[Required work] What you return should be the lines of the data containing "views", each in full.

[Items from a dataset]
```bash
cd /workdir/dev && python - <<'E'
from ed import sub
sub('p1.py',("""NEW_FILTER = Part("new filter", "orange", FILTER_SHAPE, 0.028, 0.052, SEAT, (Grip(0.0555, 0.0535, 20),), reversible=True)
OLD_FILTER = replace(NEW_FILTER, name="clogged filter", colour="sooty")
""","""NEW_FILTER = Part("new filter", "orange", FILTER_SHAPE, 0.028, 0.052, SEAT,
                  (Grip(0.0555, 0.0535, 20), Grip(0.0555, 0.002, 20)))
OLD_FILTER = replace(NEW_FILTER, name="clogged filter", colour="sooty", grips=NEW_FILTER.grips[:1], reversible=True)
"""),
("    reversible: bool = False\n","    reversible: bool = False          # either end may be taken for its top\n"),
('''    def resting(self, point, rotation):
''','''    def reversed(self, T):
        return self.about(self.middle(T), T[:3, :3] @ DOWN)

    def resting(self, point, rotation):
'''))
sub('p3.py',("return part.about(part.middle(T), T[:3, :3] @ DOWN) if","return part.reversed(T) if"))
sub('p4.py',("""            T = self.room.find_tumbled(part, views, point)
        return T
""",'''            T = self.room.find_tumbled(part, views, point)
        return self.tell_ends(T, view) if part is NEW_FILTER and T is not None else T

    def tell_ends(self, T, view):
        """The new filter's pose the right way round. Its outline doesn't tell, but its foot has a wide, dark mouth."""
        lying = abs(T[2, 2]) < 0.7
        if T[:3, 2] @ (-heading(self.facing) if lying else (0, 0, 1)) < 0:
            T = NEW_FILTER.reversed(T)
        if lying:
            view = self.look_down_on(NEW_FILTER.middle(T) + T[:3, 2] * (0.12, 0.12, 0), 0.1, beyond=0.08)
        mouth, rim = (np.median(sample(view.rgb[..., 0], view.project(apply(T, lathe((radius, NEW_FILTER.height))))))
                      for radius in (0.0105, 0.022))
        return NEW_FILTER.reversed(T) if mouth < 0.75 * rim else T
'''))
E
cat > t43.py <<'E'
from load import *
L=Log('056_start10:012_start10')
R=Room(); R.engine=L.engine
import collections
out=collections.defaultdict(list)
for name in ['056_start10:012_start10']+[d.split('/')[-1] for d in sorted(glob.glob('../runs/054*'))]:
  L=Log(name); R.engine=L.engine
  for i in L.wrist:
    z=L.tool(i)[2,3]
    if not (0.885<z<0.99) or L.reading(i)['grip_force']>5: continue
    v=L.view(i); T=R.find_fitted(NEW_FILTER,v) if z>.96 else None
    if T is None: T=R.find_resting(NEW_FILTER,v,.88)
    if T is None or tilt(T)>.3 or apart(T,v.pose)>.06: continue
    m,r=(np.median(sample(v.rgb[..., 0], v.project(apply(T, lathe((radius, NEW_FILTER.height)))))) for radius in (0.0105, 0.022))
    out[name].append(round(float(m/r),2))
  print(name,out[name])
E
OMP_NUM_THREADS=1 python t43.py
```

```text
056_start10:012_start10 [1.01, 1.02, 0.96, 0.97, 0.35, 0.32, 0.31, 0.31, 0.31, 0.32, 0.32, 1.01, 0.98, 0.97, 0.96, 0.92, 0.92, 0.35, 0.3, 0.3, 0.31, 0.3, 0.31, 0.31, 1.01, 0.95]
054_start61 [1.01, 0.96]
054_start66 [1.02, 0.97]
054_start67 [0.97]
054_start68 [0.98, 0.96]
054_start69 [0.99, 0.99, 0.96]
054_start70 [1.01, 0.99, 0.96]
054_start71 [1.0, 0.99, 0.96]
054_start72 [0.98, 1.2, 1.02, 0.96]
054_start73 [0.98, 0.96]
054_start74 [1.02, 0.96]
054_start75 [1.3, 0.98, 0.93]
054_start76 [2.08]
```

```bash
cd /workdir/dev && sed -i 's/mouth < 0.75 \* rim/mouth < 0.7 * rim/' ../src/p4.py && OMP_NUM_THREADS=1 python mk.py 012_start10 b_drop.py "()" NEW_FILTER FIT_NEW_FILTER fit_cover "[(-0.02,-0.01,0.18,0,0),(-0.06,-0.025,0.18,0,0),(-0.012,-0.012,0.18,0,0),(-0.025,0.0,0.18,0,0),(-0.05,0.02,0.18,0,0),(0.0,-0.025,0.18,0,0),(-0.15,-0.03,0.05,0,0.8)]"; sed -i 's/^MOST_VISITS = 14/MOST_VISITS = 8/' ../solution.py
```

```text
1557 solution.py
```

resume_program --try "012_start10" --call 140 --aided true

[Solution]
sub('p4.py',("""            T = self.room.find_tumbled(part, views, point)
""",'''            T = self.room.find_tumbled(part, views, point)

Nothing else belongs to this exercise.